According to the latest Tracking SDG 7 data from SE4All, we still live in a world where only 44% of people across sub-Saharan Africa (SSA) have access to electricity. In rural areas this share drops further, to 22%. SDG 7 sets the ambitious goal of achieving universal access to energy by 2030. In parallel, countries across SSA have signed up to the Paris Climate Change Agreement. Many have adopted ambitious Nationally Determined Contributions (NDCs) towards the objectives of the Paris Agreement.

Together, these policy objectives represent a huge challenge for the continent, both in terms of technical implementation and in terms of the financing requirements. Recent analysis published by the African Development Bank (AfDB) suggests that achieving universal access will require investment of 230-310 $bn (this figure is based on a 2025 date for universal access). Much of this investment will need to be in renewable generation technologies and in network infrastructure to facilitate the integration of these technologies.

Many power markets in Africa are very small in size; sometimes with only a few hundred or even a few tens of MW of installed capacity. For these small systems the capacity credit (i.e. the security of supply contribution) of a unit of wind or solar capacity can be lower than it would be in a larger market. The graph below illustrates this impact for wind capacity. One of the factors that can improve the security of supply contribution from wind projects can be effective interconnection with neighbouring markets. When the wind resource is low in one location, being able to reliably draw on energy generation resources from neighbouring markets can reduce the need for carbon-intensive back-up generation in each individual market.

EnergyTrading_Figure1

 

The figure below presents a very simple schematic example to illustrate the value that can be delivered by improved interconnection between small markets. The example takes two countries, Country A and Country B. A period of windy weather passes through Country A, and then moves through to Country B, as shown in the top part of the figure. In the absence of interconnection, the costs of running the electricity system in each country are low when the wind resource is high, but costs rise as the wind resource drops and more expensive peak generation capacity is utilised.

The lower part of the figure illustrates the impact of interconnection. During the period with high wind resource in Country A, electricity is exported to Country B; as the windy weather passes through into Country B, this situation is reversed. This trading of electricity has a knock-on impact on electricity system costs. In this example, the overall cost of running the combined system is reduced and the variability or volatility of system costs is also reduced.

EnergyTrading_Figure2

 

As the role of intermittent renewable energy technologies grows across SSA, the importance of being able to trade power across regions will only grow. This will need much more investment in physical network infrastructure.
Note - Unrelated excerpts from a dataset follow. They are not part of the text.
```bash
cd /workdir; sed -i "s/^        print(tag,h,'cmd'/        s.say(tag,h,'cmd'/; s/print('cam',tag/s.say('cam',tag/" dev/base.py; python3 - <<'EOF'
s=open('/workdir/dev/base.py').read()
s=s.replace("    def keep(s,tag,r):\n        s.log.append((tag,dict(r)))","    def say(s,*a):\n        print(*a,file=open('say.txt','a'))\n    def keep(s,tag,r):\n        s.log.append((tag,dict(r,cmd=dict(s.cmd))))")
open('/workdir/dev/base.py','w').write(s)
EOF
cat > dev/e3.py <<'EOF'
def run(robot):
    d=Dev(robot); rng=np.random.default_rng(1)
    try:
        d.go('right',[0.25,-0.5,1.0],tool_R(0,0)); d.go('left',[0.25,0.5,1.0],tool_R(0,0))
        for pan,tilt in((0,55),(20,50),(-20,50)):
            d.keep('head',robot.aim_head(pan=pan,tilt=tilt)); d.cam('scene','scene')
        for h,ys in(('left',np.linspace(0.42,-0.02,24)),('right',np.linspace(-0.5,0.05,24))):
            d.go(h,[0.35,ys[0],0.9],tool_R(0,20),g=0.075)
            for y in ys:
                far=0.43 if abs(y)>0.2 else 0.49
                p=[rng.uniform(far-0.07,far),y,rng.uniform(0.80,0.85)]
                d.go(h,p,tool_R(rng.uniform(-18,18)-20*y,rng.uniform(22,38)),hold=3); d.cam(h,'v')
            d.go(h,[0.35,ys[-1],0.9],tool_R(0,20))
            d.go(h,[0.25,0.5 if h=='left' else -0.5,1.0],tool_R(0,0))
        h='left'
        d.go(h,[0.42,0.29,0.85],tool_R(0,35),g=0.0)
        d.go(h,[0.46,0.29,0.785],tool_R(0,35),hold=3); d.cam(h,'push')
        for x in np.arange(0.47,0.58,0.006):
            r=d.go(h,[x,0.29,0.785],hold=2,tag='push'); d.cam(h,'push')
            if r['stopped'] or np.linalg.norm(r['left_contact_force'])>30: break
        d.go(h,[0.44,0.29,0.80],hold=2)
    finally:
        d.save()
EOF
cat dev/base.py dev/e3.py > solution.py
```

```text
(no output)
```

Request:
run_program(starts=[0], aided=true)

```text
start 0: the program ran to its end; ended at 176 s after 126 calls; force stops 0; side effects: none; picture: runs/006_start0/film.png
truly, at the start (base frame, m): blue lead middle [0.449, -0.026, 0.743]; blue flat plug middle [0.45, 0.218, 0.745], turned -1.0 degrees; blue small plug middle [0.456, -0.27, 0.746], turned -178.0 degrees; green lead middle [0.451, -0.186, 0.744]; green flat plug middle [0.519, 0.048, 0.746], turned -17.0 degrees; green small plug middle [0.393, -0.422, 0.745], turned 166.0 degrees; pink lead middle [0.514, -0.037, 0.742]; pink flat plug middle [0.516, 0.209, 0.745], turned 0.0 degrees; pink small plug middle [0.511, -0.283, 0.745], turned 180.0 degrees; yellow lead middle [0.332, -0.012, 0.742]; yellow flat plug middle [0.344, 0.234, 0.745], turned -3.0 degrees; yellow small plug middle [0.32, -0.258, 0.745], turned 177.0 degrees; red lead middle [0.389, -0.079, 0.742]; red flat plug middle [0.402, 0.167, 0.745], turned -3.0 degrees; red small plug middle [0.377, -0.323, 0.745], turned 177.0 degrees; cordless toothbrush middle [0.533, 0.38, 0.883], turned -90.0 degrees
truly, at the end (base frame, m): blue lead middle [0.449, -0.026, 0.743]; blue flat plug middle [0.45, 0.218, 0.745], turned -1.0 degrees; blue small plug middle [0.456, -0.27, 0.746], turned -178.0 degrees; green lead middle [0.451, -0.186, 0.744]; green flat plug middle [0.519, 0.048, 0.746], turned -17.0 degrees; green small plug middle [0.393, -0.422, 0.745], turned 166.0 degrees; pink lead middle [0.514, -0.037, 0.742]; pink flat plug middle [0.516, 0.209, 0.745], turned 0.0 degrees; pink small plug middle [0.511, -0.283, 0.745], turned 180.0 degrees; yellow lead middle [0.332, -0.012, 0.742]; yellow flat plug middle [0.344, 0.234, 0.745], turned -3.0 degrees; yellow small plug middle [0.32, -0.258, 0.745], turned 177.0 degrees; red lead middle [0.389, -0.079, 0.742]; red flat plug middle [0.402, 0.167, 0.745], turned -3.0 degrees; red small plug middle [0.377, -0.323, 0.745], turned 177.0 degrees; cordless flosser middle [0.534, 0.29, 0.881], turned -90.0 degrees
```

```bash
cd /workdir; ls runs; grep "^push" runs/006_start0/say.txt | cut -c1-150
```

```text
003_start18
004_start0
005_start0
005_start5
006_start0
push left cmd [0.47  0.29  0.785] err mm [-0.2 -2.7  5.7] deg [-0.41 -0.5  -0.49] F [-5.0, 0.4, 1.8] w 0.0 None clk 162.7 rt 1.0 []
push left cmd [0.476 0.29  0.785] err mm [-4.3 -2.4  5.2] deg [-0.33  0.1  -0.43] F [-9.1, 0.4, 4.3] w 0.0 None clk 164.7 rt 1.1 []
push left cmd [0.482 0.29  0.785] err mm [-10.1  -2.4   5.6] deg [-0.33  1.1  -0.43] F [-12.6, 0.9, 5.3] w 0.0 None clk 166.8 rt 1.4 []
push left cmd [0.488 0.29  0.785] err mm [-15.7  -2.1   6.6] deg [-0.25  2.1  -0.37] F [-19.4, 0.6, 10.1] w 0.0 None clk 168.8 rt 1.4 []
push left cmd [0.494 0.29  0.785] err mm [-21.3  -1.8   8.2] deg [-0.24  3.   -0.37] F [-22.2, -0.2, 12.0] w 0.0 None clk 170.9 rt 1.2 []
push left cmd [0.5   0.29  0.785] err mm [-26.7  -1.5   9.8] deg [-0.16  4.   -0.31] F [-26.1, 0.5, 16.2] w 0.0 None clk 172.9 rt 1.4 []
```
In the past investment in transmission and distribution has often been neglected in favour of installed generation capacity. But network infrastructure by itself is not enough. Effective commercial arrangements are also required so that Country A and Country B in our example can trade electricity so that they reduce system costs in the way shown.

Regional power pools across Africa are making progress, but more needs to be done to facilitate the successful integration of more renewable energy. Liquid short-term electricity markets are needed, so that utilities and system operators can trade power when there are sudden changes in the availability of electricity from wind farms or solar parks. Most electricity trading that takes place across Africa today is under long-term bilateral contracts. Depending on the exact terms of those contracts, this can reduce the extent to which interconnectors can operate flexibly to facilitate renewables integration.

So, what is needed to unlock the potential benefits from improved interconnection in driving green growth across Africa? Three of the priorities that we have identified are as follows:

  • Building modelling and commercial capacity in national utilities and in power pools so that opportunities to save system costs can be identified and business cases can be articulated.
  • Regulatory and commercial mechanisms are needed to determine fair cost sharing for interconnector projects between beneficiary countries, reducing the scope for political disagreements acting as a barrier to much needed investment.
  • Commercial frameworks and electricity markets are needed to facilitate the short-term trading that will unlock the potential for regional trading to bring down the cost of renewables integration.